Successful stock market indicator warns of trouble ahead!!! (yada, yada)

As the accompanying article spells out, the Value Line Manager’s Appreciation Potential statistic is now 20%. This suggests that the stock market is more overvalued than it has been since 1969.

Read the article here.

The Value Line Appreciation Statistic has been giving off overvaluation signals since 2013. It’s been screaming of imminent disaster since 2015. THIS IS WHY we have been so conservatively allocated. Yet, in hindsight, our allocations have been too conservative because not even the VLMAP can beat central bank stimulus.

As the article indicates, the VLMAP statistic has also been accurate in the long term.

In my 2012 book, “Dollars and Common Sense: Taking Charge of Your Investments in the Tumultuous 21st Century”, I wrote on page 166:


  1. The Value Line Estimated Median Appreciation Potential statistic is BELOW 50%.
  2. The Price/Earnings ratio for the S&P 500 or its proxy index mutual funds is OVER 20.


Move back to the next-lowest risk level in your portfolio allocation, and adjust your portfolio accordingly.”

The Price/Earnings ratio for the S&P 500 is now 22.85.

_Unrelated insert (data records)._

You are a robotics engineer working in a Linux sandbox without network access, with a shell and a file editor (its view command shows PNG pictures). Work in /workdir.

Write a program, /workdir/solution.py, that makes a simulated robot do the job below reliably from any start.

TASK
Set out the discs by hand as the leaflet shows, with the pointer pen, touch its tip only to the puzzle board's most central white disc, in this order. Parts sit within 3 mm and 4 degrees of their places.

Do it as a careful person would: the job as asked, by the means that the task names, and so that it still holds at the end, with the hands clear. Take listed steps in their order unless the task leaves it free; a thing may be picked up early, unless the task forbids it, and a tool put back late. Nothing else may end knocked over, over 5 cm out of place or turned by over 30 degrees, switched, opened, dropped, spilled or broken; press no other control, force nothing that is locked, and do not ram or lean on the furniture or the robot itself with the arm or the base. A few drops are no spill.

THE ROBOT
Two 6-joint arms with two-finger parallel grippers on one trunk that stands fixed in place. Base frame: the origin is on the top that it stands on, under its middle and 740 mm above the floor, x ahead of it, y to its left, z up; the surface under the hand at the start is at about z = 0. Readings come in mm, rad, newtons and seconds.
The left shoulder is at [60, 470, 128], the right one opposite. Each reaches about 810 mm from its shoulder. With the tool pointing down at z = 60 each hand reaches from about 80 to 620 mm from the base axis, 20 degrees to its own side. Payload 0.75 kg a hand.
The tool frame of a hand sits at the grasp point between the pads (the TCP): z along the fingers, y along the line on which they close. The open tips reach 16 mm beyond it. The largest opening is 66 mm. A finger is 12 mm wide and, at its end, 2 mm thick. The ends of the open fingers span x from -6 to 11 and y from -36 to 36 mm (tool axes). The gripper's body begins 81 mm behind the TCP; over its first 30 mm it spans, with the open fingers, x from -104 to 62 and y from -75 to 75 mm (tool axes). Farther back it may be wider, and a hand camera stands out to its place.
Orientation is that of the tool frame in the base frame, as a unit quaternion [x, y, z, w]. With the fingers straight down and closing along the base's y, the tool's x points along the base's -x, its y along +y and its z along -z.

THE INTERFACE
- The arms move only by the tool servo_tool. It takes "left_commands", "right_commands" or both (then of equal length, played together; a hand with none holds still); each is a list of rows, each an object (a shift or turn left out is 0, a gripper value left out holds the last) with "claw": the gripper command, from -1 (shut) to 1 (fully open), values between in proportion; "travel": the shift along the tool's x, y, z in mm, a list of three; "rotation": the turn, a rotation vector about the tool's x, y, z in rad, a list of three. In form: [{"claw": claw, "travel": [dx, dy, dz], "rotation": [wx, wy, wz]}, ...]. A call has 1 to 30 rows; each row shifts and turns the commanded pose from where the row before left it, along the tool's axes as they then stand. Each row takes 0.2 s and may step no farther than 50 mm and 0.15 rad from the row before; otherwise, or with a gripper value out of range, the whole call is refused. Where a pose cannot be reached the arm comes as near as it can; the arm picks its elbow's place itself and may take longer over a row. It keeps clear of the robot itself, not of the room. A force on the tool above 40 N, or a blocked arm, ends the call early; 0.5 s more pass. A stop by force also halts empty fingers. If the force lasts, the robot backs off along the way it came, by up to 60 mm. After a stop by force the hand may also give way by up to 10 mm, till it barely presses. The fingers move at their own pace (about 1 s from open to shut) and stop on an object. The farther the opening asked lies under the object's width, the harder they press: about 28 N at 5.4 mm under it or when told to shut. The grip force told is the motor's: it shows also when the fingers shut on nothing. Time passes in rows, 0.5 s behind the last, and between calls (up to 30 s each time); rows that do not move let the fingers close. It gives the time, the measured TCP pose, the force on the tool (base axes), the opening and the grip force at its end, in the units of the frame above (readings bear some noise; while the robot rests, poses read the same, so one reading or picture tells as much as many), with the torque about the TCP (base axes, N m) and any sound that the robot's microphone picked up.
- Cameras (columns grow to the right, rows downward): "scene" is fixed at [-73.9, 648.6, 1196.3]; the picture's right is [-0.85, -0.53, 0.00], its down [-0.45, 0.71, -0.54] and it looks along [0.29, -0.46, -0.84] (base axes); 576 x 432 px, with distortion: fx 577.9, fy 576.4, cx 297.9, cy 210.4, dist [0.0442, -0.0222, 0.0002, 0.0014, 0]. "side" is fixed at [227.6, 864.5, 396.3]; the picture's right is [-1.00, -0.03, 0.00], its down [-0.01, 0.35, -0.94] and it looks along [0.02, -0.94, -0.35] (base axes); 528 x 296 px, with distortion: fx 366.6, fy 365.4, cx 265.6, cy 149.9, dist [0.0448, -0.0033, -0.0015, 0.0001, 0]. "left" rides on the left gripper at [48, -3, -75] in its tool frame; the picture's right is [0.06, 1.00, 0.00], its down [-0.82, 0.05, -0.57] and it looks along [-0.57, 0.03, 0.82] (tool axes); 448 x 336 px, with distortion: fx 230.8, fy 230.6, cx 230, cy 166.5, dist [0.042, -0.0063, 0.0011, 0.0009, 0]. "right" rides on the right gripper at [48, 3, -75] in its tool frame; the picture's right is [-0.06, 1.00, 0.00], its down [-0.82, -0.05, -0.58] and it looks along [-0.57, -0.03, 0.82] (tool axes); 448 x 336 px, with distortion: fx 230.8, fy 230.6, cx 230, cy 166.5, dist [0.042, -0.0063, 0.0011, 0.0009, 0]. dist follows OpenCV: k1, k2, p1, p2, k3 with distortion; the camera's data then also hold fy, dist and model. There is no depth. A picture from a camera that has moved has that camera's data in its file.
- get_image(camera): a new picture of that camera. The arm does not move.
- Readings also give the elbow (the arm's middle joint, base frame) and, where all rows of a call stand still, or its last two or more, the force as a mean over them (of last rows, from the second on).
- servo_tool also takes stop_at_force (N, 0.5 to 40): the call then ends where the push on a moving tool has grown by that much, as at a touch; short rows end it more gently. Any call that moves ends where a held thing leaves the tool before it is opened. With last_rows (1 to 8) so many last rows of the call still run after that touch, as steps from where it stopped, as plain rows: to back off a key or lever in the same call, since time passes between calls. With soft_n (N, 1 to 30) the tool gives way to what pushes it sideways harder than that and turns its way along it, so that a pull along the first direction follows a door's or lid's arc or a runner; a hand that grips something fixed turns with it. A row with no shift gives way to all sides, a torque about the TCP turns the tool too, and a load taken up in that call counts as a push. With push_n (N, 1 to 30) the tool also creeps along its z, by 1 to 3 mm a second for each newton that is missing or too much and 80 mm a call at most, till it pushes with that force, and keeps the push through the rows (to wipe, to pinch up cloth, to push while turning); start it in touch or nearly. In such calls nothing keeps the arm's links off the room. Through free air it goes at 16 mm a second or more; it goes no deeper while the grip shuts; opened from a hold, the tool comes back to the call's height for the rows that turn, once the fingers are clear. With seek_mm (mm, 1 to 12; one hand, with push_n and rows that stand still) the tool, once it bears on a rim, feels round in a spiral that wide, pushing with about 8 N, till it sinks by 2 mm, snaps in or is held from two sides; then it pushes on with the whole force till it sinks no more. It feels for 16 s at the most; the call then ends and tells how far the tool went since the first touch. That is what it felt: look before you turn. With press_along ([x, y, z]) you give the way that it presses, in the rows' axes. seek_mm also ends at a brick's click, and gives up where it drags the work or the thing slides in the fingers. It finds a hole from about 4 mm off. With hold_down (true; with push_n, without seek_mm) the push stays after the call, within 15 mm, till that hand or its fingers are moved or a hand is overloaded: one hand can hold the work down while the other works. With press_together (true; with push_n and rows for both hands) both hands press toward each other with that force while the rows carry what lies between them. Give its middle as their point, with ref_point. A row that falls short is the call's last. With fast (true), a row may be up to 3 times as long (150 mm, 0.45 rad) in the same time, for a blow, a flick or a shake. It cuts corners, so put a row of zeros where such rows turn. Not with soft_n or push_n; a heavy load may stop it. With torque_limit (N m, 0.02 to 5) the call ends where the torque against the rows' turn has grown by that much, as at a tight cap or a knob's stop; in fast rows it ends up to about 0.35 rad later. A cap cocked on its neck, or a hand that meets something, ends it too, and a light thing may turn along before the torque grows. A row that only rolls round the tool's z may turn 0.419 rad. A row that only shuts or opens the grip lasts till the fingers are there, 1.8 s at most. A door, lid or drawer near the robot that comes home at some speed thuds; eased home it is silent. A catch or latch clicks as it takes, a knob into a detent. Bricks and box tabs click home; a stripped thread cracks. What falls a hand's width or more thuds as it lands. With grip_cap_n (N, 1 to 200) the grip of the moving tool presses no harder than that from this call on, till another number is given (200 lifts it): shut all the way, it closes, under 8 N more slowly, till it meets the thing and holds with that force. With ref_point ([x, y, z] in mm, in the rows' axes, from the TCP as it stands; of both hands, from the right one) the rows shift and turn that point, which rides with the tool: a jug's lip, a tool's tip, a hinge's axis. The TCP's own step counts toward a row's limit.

Classically, this suggests a rather large downturn is ahead. But the VLMAP and the P/E statistics also hinted at downturns in 2013, 2014, 2015, 2016, and 2017, albeit not as extremely as they are now. Central banks won the day, and now investors are convinced that they will always save us. Always. But what if investors’ expectations are wrong?

If, like the proverbial broken clock which is right twice a day, we DO experience a substantial correction in the financial markets, then we are poised to take advantage. If stocks are worth owning for their wealth-creating power now, then the same will be true when they are cheaper. Patience. Our portfolios are already relatively safely allocated.